Morale boosting drive up the road to play in the snow
Students hard at work in the Crooked Creek classroom
View from the classroom
Leisure was in short supply but Andrey and I did manage to get in a few wheezy high altitude runs around Crooked Creek and a half day jaunt up White Mountain Peak (14252ft), while the students were at camp working on their Poleta reports. It was good to get some exercise!
Final approaches up White Mountain
A karstic alcove spotted on a run
Finishing the Poleta report was a good palate cleanser for the students, which we followed with some shorter projects. While Andrey and I sat bound to grade in Crooked Creek station, the students had their first digital project mapping a one-mile square radius around the station. This task they generally seemed to enjoy, especially the cool temperatures and various metamorphic rocks encountered. They then photo-interpreted a new area of Poleta Folds based on their existing knowledge of the stratigraphy and structure and then spent a single day mapping as much of a one-mile by two-mile swath as they could.

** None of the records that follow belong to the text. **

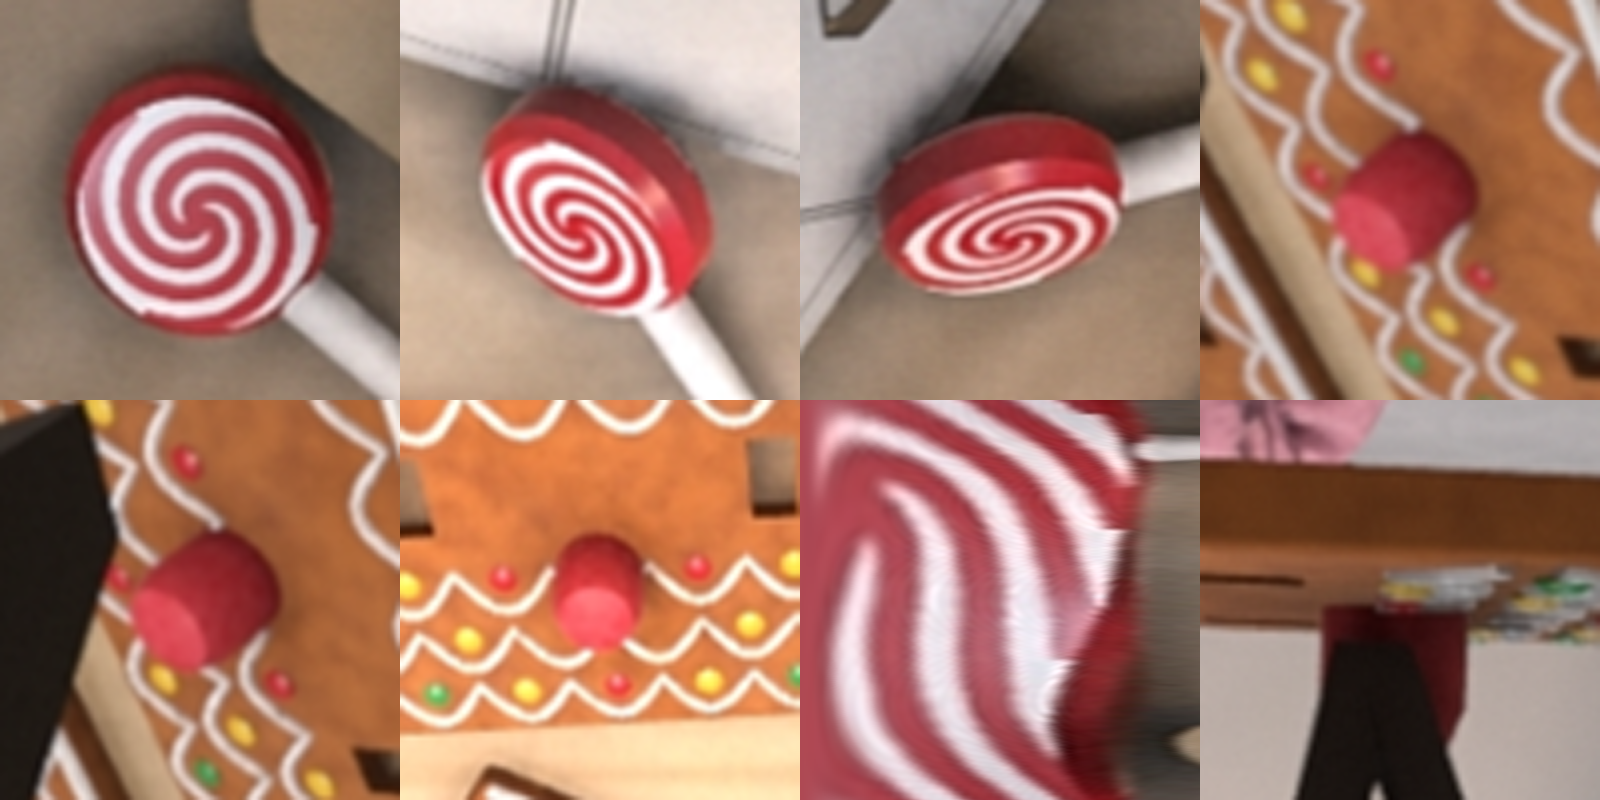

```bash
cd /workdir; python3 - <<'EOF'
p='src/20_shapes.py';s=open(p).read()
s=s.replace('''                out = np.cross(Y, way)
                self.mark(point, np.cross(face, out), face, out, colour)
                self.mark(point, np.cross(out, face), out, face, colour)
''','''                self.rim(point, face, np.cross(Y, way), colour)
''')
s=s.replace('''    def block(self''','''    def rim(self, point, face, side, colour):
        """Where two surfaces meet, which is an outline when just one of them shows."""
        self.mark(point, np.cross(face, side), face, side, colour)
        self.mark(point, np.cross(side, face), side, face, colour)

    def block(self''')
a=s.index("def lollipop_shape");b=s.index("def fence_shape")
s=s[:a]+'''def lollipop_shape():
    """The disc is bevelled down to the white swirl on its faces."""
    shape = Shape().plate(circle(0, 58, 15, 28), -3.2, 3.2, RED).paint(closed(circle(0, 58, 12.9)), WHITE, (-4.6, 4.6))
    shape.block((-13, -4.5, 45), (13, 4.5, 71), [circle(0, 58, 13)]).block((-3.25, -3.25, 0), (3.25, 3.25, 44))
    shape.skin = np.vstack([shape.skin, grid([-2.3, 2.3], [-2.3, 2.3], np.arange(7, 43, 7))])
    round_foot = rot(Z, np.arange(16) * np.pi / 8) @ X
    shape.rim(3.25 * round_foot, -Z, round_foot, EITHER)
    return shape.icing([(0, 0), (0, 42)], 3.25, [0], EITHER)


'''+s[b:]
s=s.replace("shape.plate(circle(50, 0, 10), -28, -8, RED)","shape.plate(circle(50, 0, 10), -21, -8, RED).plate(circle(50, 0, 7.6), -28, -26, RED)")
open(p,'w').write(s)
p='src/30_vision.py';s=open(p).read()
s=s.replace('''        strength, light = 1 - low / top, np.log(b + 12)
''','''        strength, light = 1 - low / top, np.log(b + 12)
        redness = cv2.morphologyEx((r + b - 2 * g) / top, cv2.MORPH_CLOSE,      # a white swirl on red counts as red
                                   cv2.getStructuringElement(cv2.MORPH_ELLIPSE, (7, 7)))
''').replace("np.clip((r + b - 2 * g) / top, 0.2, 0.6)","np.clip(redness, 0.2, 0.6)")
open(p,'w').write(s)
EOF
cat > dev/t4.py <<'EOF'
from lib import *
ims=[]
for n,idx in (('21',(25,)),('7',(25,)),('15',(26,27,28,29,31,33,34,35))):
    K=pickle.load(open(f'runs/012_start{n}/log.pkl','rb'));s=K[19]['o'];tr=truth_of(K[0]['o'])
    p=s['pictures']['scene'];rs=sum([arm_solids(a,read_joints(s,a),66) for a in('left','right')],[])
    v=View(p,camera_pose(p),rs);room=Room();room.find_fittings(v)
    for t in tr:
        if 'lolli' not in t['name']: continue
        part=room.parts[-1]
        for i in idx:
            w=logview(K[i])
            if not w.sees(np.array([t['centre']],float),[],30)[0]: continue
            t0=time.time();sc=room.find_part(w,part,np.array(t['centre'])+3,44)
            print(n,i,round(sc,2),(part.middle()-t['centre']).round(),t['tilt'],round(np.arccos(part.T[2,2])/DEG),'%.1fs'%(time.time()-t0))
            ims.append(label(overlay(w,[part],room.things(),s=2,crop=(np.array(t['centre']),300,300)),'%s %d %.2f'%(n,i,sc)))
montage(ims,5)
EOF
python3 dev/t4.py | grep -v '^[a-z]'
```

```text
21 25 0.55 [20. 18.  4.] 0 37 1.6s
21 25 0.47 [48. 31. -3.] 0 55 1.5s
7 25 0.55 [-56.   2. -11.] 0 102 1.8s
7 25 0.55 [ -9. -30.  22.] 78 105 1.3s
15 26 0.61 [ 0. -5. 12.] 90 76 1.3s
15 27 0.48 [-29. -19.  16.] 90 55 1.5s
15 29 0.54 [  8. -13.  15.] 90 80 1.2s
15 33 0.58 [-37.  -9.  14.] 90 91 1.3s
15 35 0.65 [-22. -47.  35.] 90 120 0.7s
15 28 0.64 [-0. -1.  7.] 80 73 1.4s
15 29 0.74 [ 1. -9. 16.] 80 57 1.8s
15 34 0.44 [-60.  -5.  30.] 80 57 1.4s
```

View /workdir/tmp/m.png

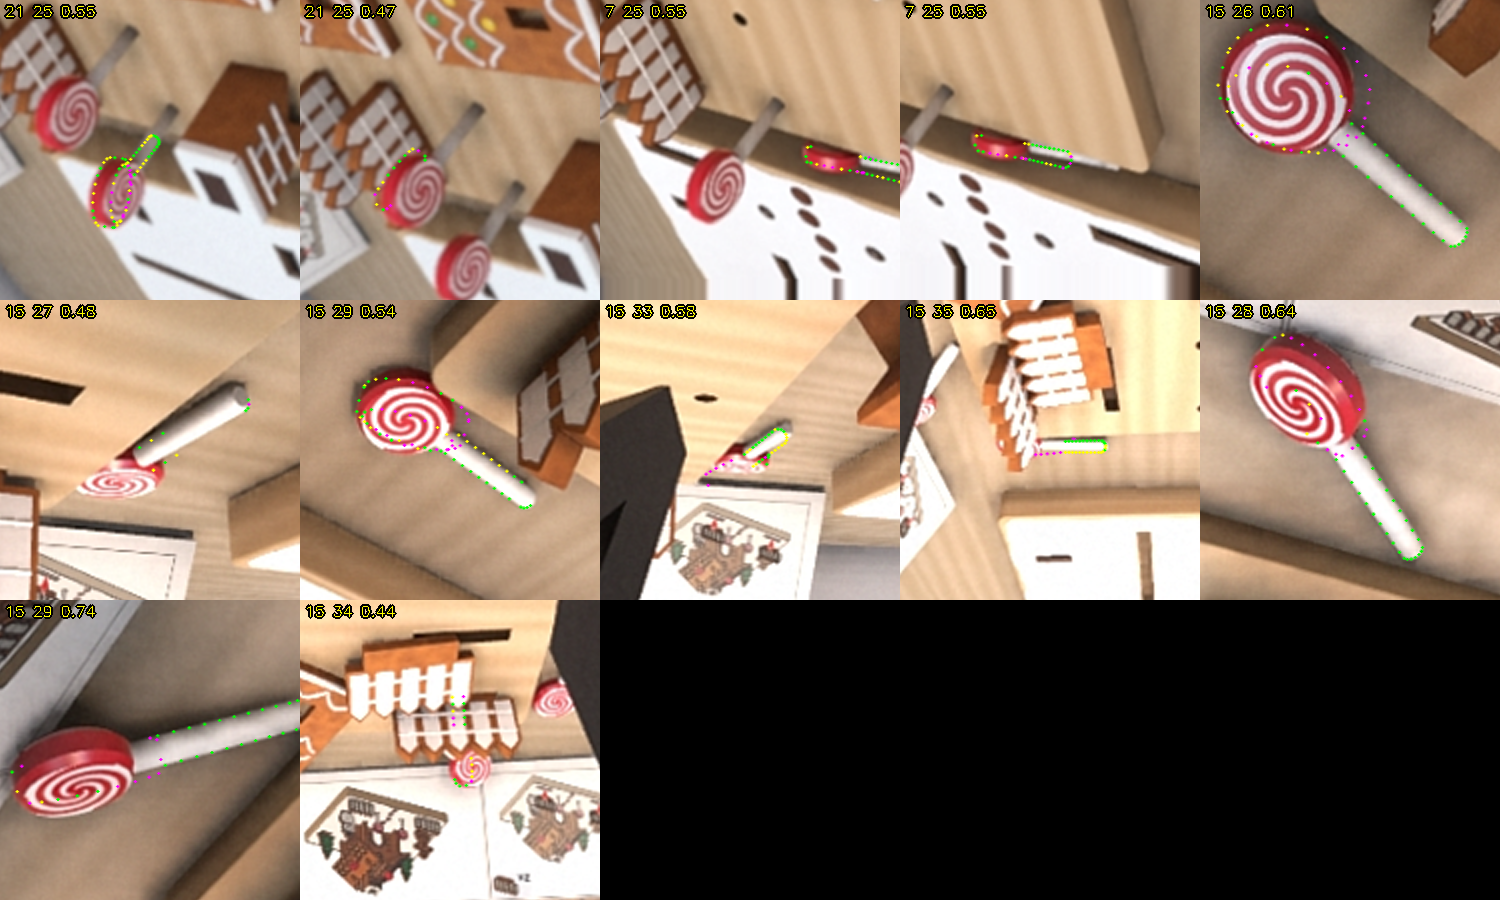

This they were able to do remarkably well given the efficiency of the tablets.
Poleta Revisited: Breaking out the tablets for the digital Poleta mapping project
We also had a memorable "show-and-tell" day visiting the Eureka Dunes to see what are probably the most spectacular dune field in California. It was already roasting hot by mid-morning but we all enjoyed a climb to the top of a prominent dune and jumping off to make the distinctive "boom" sound on impact. Fast racing lizards, dune plants like little forests, and a mysterious teapot were all interesting distractions from the excellent geology. The second half of the day we made the 4WD journey to Papoose Flat Pluton, the world famous forcibly intruded pluton. We had a perfect lunch spot overlooking the flat which provided a good vantage for explaining the geology. I completely lost the attenuated Poleta Folds outcrop- turns out I don't remember every outcrop from 10 years ago!
The genie must have been on vacation
Little forests
Dune lizard
Papoose Flat lunch view
It was hard to gauge the students' response to completing the first half of summer field. They seemed drained and unsure of what to think of the second half. The last day's cleanup at Crooked Creek was remarkably efficient. Soon we departed the cool mountain air and were on the road to SNARL for the second half of field camp.